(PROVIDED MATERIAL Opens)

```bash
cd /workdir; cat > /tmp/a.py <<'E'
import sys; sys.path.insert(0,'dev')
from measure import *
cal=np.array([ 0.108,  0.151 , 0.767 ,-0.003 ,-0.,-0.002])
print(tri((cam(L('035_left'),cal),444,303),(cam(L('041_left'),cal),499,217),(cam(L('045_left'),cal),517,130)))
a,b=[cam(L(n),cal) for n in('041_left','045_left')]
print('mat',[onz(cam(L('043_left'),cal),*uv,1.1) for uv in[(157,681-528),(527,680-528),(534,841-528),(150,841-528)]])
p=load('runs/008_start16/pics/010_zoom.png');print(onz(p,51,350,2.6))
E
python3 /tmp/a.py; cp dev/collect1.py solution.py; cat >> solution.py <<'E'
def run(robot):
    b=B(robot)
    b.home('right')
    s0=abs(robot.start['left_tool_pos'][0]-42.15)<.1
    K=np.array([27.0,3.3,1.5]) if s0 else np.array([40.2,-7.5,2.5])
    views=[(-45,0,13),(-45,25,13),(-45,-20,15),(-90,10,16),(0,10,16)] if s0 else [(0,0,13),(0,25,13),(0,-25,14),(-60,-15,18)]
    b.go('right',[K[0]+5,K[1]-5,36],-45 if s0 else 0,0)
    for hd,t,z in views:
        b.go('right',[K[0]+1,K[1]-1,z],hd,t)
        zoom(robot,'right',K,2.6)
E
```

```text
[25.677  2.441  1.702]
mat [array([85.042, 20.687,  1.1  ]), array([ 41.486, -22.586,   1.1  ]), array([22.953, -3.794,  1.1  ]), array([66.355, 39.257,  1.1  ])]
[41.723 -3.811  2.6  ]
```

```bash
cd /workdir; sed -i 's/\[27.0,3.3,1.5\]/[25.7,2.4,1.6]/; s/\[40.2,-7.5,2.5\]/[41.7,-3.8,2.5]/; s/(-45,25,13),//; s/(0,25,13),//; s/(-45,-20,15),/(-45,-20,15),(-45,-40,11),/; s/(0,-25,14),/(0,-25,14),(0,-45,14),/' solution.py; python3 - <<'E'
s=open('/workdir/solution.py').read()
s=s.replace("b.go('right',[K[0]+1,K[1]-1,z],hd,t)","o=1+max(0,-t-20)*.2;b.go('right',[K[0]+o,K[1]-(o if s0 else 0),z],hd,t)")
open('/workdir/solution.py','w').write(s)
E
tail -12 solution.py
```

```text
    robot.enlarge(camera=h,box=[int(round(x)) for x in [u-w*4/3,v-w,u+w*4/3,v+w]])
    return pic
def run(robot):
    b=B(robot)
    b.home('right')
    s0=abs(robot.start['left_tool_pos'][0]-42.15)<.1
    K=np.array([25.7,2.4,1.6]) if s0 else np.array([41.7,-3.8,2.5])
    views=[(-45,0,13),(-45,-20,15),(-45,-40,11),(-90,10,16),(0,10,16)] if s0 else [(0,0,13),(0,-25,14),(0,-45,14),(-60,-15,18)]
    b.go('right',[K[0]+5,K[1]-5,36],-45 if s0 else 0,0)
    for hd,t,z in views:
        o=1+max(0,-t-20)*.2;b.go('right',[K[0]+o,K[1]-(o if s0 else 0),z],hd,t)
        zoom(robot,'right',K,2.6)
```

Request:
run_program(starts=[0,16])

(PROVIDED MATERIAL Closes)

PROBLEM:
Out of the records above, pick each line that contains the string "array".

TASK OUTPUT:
cal=np.array([ 0.108,  0.151 , 0.767 ,-0.003 ,-0.,-0.002])
    K=np.array([27.0,3.3,1.5]) if s0 else np.array([40.2,-7.5,2.5])
mat [array([85.042, 20.687,  1.1  ]), array([ 41.486, -22.586,   1.1  ]), array([22.953, -3.794,  1.1  ]), array([66.355, 39.257,  1.1  ])]
    K=np.array([25.7,2.4,1.6]) if s0 else np.array([41.7,-3.8,2.5])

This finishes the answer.